Sono stato accompagnato per una cena, o meglio un incontro. Da quelle parti le cene sono molto lunghe e non le si intende come le intendiamo noi europei. Più che altro sono incontri che si svolgono con chiacchierate presso un tavolo lungo. Quella volta c’erano circa una ventina di persone. Io non ero vicino a lui perché le persone vengono posizionate a seconda della loro importanza, ma ero presente in quella situazione.

 

In che ruolo e in che modo ha potuto arrivare a sedersi a quel tavolo con l’assenso di un uomo come Abu Bakr al Baghdadi? La vicenda sembra la trama di un film.

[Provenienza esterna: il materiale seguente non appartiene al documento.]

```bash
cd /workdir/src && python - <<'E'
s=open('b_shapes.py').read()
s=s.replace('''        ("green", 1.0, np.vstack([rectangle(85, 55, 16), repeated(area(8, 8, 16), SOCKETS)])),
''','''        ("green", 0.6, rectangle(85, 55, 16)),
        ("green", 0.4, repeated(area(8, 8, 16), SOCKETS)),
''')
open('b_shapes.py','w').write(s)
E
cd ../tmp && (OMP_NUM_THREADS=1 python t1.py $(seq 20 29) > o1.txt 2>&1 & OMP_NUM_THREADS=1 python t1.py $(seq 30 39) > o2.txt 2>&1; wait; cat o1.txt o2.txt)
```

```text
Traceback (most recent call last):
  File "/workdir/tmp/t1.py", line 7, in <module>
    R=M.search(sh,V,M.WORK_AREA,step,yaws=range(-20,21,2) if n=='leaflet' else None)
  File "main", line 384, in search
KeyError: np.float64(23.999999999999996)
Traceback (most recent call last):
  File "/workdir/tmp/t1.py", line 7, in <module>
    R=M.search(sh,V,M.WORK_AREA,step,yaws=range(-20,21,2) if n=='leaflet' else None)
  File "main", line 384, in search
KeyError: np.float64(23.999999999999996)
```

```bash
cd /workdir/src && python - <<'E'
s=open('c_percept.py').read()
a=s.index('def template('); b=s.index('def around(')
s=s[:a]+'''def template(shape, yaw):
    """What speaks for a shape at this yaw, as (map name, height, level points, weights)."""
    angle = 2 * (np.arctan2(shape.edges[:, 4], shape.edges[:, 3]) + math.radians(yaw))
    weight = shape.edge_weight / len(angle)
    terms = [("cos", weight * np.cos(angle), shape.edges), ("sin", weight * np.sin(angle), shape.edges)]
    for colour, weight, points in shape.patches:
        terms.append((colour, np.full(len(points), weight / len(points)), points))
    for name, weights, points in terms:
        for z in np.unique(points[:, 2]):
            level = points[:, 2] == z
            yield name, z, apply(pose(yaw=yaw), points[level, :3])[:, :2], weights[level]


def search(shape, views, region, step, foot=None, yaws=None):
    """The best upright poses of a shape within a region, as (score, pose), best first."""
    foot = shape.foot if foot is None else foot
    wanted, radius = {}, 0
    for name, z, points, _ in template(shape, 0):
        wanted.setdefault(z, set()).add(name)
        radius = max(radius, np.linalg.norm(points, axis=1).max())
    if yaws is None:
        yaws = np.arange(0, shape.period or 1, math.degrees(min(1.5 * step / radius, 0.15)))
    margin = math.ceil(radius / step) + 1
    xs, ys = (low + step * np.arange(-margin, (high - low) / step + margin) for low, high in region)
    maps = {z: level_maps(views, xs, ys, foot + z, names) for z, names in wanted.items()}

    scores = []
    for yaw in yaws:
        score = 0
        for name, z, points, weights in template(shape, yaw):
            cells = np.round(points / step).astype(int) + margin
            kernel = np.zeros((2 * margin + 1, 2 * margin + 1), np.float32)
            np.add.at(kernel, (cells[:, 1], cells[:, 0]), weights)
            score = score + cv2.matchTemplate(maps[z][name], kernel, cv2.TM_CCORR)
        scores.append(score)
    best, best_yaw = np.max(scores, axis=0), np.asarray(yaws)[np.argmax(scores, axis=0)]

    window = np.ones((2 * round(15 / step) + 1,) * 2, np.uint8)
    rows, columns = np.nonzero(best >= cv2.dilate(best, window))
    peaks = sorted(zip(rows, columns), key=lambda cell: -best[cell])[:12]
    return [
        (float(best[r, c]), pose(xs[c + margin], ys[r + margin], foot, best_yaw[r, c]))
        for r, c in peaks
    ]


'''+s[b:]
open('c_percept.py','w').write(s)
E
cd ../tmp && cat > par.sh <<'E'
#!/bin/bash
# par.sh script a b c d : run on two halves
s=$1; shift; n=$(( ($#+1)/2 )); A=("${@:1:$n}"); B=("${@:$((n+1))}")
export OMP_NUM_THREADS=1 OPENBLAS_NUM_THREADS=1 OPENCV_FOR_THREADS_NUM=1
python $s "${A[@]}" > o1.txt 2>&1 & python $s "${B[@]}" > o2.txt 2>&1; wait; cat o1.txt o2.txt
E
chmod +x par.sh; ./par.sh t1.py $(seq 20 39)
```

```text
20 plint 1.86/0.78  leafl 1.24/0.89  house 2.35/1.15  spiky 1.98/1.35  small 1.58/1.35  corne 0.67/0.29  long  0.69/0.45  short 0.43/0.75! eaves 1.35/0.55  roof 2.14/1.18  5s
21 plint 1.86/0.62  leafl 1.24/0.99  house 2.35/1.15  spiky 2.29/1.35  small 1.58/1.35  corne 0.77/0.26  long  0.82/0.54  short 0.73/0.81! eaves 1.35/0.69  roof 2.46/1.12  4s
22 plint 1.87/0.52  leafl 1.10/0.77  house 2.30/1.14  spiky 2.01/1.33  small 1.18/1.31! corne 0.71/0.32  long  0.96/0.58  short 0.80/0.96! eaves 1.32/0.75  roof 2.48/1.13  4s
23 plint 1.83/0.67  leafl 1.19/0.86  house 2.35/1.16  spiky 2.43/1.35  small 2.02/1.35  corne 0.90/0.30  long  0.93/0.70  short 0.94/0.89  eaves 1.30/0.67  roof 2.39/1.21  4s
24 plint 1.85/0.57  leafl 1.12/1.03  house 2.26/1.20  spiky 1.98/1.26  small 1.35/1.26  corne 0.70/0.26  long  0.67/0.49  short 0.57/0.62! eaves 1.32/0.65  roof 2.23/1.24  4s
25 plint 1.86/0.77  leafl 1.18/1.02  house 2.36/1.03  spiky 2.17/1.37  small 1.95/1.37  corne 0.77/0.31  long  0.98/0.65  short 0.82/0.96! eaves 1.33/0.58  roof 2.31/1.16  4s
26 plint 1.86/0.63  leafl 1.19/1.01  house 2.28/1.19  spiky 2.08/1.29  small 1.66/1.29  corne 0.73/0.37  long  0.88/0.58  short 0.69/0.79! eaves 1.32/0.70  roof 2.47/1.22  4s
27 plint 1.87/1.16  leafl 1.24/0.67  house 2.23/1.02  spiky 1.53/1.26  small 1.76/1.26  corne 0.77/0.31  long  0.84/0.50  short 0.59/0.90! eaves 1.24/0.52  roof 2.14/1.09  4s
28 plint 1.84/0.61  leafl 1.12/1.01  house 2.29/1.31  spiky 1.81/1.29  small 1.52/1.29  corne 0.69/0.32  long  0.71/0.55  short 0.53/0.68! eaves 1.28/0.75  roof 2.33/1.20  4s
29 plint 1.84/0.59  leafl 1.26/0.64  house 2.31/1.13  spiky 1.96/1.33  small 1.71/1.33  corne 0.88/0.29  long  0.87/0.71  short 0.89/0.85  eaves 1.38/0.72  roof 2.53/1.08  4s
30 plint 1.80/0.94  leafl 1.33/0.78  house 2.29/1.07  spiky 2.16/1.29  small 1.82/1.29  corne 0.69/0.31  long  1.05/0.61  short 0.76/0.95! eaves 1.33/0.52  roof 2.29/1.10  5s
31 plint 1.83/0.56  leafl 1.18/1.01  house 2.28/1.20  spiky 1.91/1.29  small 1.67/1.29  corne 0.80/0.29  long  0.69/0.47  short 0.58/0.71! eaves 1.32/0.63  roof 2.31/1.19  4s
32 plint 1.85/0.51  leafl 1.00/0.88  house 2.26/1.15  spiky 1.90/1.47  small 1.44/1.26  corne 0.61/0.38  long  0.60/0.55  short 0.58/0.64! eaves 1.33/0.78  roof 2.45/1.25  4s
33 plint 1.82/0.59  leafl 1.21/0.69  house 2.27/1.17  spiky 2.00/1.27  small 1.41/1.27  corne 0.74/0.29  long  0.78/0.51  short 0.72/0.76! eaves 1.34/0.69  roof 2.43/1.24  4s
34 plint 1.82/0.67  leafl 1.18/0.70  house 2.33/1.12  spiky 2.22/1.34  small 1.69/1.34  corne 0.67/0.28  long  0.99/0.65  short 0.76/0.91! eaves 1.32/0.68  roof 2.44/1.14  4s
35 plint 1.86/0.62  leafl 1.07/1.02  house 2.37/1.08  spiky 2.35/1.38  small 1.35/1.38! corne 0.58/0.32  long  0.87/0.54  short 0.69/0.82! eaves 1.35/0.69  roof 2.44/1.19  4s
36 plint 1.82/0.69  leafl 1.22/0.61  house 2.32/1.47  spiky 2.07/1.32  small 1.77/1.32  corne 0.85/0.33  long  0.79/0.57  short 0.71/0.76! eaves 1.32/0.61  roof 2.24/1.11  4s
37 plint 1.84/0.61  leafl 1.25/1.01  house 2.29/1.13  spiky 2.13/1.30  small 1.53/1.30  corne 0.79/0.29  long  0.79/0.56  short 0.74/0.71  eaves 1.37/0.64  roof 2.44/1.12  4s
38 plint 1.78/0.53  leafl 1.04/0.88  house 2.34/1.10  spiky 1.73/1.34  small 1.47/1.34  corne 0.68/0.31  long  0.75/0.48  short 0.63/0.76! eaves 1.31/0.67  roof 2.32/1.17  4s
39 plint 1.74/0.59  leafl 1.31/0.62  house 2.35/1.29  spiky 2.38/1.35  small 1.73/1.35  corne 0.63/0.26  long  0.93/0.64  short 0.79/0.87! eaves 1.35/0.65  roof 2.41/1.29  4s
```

Non ero con il mio nome e cognome. Ero presente come persona invitata a capire come doveva evolversi un certo tipo di situazione. Quindi ero seduto lì. Loro (l’Isis, ndr) si occupano molto di comunicazione e il terrorismo in questo momento è comunicazione. Scelgono e pianificano dove fare gli attentati in base al risultato che hanno a livello di comunicazione e cosa riescono a portare a casa senza spendere soldi.

In realtà il denaro è poco e se lo mangiano quelli che comandano e quindi devono gestirsi a livello comunicativo, come farebbe qualsiasi azienda: spesa minima guadagno massimo. In ogni caso non ero l’unica persona non islamica e non appartenente al loro gruppo presente a quel tavolo.

 

Ha una qualifica internazionale che le consente di fare questo?

Diciamo che guardo il mondo.

 

Visto che ha incontrato al Baghdadi può anche dirci che tipo di persona è?

L’ho incontrato in quel pomeriggio di cena. Tutti i commensali non hanno disdegnato alcolici e nemmeno lui.

 

Non potrebbe farlo secondo i dettami di quell’Islam integralista che sostiene di rappresentare?

No.

 

E perchè lo avrebbe fatto?

Ognuno fa i propri affari.

 

Quindi era una cena di affari?

Era una cena di affari se l’Isis è un affare e per lui Isis è un affare tanto che di recente è stato anche allontanato dai suoi. Un fatto discusso all’interno della struttura e per un periodo era scomparso, per circa 15 giorni, perché è stato contestato. Si diceva che fosse morto, invece non lo era ed era stato soltanto allontanato. Forse perché già ci sono dissapori nei suoi confronti.

 

Per quale motivo?

Fa troppo i fatti suoi e gli altri vogliono fare i loro. Quindi ognuno ha il suo interesse economico.

 

L’immagine che offre all’occidente è quella di un’autorità politica e religiosa perfetta.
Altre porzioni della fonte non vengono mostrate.